Vergogna? No, non c’è tempo. Ci vuole invece una mammana, una fidata, di quelle che non parlano. Po’ Dio ce penza.

Come in un racconto dell’orrore, il figlio dell’incesto nasce in una notte d’inverno. La mammana gliel’ha tirato da dentro con mani esperte ma quando lo vede inizia a gridare come un maiale sgozzato, poi lo getta sul letto e si fa il segno della croce due, quattro, dieci volte.

Maronna! San Gennaro! Anime sante! Chesta criatura è nu Satanasso!

Anche la madre di Angela lo vede e grida. Grida il suo benvenuto all’orrido figlio della colpa e dell’omertà.

E lui, riverso sul letto ancora lordo del sangue di sua madre, già guarda il mondo che lo ha accolto attraverso quel suo enorme, unico occhio sbilenco. Il naso è solo un foro nella carne azzurrognola che, ad ogni respiro, produce delle bolle viscose. La bocca è pure sbilenca, spalancata sulla guancia destra; le labbra inesistenti lasciano scoperte gengive violacee e bozzolute già provviste di dentini disposti in maniera confusa e casuale. Un braccino è rattrappito, con un abbozzo di mano con due sole dita attaccata a quello che sembrerebbe un gomito. I piedi non ci sono, le gambette terminano con due orridi moncherini disuguali.

Maschio o femmina?

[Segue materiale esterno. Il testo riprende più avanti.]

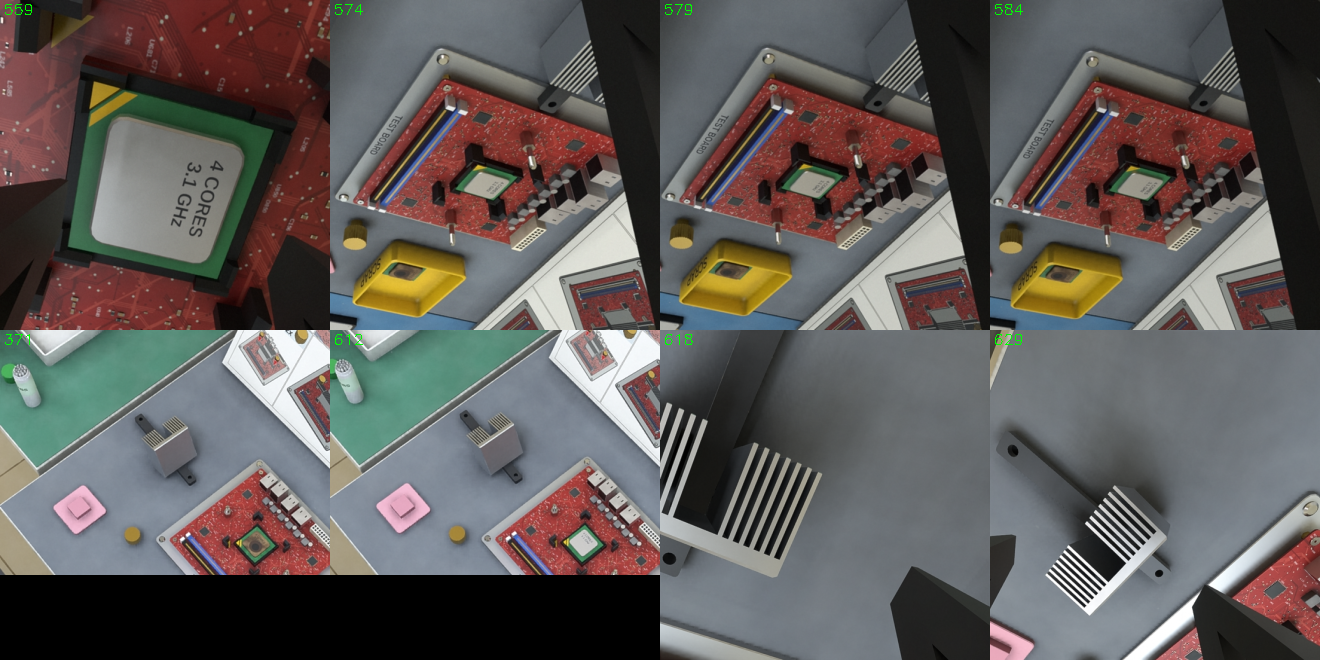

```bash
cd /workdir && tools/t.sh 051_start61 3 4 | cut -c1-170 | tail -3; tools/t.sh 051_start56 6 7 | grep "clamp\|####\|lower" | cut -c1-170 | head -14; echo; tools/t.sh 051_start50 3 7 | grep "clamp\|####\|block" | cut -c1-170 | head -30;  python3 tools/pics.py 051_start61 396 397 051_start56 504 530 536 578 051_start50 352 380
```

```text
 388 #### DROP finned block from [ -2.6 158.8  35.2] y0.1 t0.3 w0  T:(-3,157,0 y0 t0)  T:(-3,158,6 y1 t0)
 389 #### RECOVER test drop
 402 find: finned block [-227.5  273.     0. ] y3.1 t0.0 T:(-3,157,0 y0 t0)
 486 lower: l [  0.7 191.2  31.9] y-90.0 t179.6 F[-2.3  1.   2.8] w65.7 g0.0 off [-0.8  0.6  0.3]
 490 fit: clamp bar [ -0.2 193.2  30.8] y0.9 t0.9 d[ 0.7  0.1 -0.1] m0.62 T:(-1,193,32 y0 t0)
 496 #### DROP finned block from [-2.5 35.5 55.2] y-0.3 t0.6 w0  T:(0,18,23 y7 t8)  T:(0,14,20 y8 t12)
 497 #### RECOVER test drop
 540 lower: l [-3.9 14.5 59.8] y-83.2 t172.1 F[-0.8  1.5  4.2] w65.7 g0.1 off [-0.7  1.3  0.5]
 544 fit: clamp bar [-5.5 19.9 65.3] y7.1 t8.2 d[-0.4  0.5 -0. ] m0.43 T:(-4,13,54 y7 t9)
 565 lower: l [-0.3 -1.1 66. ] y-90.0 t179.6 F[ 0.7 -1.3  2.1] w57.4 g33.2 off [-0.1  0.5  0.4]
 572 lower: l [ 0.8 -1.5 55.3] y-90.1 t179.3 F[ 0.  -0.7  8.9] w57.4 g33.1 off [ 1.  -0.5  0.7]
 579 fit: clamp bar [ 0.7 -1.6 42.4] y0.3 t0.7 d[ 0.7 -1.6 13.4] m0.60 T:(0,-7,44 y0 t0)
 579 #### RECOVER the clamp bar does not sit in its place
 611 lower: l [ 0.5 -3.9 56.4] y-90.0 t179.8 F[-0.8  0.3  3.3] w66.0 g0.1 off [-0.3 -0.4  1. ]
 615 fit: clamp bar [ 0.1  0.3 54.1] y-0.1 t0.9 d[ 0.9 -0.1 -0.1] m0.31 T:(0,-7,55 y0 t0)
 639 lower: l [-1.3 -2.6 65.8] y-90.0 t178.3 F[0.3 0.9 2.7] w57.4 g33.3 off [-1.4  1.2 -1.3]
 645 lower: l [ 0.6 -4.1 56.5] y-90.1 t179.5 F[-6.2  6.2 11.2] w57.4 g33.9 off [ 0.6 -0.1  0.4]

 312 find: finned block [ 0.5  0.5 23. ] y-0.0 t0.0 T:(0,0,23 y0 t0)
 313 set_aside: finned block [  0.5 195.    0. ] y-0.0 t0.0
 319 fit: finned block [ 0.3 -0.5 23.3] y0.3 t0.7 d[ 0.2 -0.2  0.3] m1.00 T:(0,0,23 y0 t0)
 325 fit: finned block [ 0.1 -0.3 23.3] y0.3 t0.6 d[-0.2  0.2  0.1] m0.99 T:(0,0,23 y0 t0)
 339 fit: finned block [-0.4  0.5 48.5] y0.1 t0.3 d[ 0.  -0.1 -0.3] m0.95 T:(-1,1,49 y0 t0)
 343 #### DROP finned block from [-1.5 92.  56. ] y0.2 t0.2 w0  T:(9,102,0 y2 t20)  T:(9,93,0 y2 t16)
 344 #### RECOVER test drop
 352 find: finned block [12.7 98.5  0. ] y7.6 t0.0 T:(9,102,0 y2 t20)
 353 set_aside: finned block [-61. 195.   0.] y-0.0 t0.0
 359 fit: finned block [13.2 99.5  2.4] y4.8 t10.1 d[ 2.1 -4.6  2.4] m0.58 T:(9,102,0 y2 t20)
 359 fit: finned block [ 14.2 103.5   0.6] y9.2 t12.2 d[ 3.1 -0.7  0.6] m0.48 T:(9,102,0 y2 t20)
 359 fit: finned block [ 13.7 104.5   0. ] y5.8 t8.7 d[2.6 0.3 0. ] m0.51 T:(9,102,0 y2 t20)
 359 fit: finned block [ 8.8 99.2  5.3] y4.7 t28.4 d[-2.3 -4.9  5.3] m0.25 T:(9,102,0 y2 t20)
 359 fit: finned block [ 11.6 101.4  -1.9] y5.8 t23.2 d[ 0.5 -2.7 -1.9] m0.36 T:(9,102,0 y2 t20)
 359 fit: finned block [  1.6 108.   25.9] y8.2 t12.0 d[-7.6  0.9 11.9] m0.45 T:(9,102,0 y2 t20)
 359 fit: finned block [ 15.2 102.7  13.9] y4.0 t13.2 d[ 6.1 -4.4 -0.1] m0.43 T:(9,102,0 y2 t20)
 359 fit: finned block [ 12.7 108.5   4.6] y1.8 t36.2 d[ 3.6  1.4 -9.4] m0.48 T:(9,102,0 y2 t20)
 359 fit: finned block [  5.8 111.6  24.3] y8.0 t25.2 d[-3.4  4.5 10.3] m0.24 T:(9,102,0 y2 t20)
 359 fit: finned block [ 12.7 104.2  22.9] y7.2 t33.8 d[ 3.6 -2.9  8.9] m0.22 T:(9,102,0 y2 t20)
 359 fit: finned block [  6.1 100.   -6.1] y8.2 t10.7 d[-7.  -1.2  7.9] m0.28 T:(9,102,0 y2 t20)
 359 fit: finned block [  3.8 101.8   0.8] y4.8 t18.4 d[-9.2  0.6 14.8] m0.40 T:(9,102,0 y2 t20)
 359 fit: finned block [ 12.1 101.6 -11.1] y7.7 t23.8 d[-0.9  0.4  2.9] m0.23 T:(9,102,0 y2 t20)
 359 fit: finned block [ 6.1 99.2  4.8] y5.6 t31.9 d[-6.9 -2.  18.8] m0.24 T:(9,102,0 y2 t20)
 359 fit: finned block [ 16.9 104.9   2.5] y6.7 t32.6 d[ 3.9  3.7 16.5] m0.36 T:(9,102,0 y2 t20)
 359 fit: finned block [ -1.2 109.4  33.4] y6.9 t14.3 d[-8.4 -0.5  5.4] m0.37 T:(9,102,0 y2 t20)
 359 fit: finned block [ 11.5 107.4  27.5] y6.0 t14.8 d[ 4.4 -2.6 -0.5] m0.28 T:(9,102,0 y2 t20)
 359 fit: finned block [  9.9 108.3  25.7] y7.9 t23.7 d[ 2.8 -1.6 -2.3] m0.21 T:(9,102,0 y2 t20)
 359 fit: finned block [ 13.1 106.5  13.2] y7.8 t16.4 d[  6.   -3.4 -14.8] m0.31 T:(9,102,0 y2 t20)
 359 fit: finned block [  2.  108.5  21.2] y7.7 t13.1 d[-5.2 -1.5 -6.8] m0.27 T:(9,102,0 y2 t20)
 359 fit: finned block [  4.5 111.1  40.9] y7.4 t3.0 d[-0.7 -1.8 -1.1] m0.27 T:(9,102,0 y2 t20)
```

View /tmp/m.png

Non si può dire, perché del sesso non c’è traccia.

Un angelo. O forse un demonio.

Sistemano Angela, poi la donna liquida la mammana atterrita intimandole di non aprire bocca con anima viva. ‘Na parola, e t’ ‘o faccio ascì pe’ ll’uocchie. Sa che non lo farà. Non saprà niente nessuno, neanche quel bastardo che ora starà ridendo con qualche altro balordo carcerato come lui.

Pensa. La mammana gliel’ha detto.

Sient’ a mme: ‘sta criatura adda turnà int’ ‘o sprofunno! D’’o ffuoco vene, e dint’ ‘o ffuoco adda turnà!

Pensa. Intanto la creatura a tratti si contorce sul letto dov’è stato abbandonato. Non piange, non emette alcun suono. Muto come sua madre, mostro come suo padre.

Tutto quel silenzio è greve come una pietra sepolcrale. La donna accende il vecchio televisore: rassegna stampa.

L’unica cosa che lo assimila agli esseri umani è quell’unico occhio, sbilenco ma straordinariamente vigile, guardingo in modo inquietante. Di che colore è? Di un colore inesistente, come tutta la sua persona.

VARATO IL NUOVO PIANO D’EVACUAZIONE PER LE ZONE VESUVIANE, titola Il Mattino. Un occhio alla tv, un occhio all’occhio.

Un vortice di grigio, nero, sanguigno, viola... No, non è l’occhio di un neonato, sembra piuttosto una finestra sugli orrori del mondo; meglio non avvicinarsi troppo, ci si potrebbe precipitare dentro.